Eran aproximadamente a las 11:45 de la mañana, día de cielo nublado, trafico agitado y transeúntes movilizándose de un lado a otro. El hombre logró salir de la estación del Metro, pero desesperado ante la persecución, desenfundó el arma que llevaba y en la avenida principal de Los Ruices efectuó los primeros disparos. Las detonaciones liberaron a los transeúntes de la apatía que los encarcelaba; gritos, carreras, el pánico se había generado, o por lo menos así lo percibió Ernesto Martínez, vendedor ambulante en los alrededores de la estación.
(Foto crédito: prensa)
El modo de defensa que el sujeto había empleado no había funcionado; cada vez llegaban más agentes de la Policía Nacional Bolivariana, y decidió actuar de otro modo. Y en las adyacencias del edificio Panalpina, en la Avenida Francisco de Miranda, tomó a una señora y a un joven como rehén para escudarse en medio de la balacera. La medida imprevista que había llevado a cabo, solo tuvo como resultado, espectadores.

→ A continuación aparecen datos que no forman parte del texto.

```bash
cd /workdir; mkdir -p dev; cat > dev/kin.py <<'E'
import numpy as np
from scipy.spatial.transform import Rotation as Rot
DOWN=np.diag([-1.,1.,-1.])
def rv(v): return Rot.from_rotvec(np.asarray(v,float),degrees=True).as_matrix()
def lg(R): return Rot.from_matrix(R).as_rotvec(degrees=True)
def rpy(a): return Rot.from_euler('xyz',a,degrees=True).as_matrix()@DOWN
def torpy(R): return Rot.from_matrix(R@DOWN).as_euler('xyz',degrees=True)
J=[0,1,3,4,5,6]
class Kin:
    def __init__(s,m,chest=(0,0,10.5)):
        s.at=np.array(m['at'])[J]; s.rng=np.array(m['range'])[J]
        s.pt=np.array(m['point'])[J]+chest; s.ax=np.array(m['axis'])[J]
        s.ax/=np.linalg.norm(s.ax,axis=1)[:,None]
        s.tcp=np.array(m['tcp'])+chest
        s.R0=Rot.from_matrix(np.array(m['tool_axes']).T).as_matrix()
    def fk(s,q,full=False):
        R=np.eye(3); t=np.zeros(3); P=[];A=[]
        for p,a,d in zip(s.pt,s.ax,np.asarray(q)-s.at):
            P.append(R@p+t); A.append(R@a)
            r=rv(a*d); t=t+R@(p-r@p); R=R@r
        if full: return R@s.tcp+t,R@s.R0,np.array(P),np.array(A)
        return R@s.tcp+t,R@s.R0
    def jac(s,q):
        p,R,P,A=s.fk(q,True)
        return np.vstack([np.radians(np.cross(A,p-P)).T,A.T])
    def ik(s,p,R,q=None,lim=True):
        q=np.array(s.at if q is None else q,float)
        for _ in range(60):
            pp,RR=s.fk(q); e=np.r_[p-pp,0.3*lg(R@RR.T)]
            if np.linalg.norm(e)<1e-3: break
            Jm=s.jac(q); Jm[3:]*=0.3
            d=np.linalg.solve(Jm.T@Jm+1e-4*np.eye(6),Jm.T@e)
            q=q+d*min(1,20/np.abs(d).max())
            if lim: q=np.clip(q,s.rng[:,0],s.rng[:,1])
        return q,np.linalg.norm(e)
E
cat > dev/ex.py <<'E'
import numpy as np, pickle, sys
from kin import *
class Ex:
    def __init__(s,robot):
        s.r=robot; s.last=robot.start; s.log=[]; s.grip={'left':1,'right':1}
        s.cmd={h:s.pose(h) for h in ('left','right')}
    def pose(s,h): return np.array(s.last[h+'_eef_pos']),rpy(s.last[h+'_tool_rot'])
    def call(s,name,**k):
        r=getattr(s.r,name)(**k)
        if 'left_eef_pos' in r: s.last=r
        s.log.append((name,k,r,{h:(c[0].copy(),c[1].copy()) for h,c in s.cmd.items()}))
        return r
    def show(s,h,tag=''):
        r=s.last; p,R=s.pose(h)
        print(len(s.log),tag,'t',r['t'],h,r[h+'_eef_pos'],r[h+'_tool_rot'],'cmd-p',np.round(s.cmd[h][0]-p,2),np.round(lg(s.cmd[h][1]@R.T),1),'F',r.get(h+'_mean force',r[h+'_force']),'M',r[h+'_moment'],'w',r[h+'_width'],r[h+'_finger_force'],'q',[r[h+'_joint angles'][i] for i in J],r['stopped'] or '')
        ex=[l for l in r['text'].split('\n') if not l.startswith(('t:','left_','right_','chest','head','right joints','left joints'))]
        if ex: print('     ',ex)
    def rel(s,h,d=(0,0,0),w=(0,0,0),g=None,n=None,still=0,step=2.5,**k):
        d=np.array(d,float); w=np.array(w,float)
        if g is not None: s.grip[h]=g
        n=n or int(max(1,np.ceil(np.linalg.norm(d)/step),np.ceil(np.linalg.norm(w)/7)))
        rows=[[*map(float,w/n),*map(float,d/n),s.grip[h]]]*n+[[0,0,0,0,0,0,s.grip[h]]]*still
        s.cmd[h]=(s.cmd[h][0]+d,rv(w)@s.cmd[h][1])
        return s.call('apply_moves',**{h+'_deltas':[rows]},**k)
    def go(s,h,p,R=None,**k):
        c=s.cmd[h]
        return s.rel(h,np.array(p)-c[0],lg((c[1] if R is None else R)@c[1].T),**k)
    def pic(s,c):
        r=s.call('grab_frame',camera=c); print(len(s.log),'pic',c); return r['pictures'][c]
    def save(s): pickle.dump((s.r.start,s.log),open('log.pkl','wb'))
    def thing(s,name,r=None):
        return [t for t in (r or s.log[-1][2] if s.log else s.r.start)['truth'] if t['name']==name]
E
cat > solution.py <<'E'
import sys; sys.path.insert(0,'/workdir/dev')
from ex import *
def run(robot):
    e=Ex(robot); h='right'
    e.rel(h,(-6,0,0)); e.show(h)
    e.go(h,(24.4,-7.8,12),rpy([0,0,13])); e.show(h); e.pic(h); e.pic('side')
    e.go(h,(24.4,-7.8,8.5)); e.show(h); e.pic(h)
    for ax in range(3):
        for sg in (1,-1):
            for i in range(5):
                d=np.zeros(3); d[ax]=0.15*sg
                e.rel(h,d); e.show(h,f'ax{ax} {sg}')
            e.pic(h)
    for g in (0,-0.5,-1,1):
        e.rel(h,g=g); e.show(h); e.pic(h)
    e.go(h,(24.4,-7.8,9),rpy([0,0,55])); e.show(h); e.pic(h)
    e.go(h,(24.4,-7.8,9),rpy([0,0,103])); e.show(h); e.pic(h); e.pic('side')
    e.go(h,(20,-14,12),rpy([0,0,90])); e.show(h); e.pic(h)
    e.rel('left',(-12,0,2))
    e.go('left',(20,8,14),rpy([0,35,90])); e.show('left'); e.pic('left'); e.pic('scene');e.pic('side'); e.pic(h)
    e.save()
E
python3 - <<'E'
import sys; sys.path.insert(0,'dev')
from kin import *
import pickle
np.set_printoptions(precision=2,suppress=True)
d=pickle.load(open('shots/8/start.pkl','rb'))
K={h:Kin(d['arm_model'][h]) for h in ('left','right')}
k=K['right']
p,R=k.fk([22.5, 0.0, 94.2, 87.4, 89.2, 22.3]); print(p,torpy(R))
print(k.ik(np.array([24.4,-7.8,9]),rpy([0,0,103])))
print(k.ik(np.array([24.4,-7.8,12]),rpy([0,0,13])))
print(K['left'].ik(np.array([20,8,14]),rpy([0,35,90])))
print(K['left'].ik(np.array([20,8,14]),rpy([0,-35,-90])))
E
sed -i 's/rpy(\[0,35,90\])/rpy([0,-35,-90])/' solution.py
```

El delincuente impaciente con su medida de fianza salió de la edificación y al cruzar la calle, decidió enfrentarse con los funcionarios de la policía. La descarga de balas devolvió el pánico a los que miraban con atención. Unos disparos lograron impactar a uno de los agentes, el cual tenía chaleco antibalas pero aun así según declaraciones de los cuerpos de seguridad, fue trasladado de inmediato a un centro de salud. Sonó la última detonación.
¡Le dio! ¡le dio!, le pegaron, gritaron al unísono los que presenciaban el momento en que una bala impactó en la pierna del delincuente, dejando al gris asfalto lleno de sangre viva, roja y espesa. Seguidamente dejó libre al rehén y el cuerpo de la CPNB se apresuró en detenerlo -vivo y herido- para trasladarlo al hospital Miguel Pérez de León, donde falleció.
El estacionamiento volvió a abrirse y la carroza fúnebre salía con suspenso, como si fuese un efecto adrede. Al estacionarse en frente de las personas, estos sobreentendieron que el ataúd con el cadáver ya iba a ser transportado.
Sin decir ni una palabra, subieron al vehículo y se fueron, dejando en el ambiente una estela de cuáles eran sus objetivos. Más allá de velar a la víctima, querían justicia para un caso que es pan de cada día en la pequeña Venecia.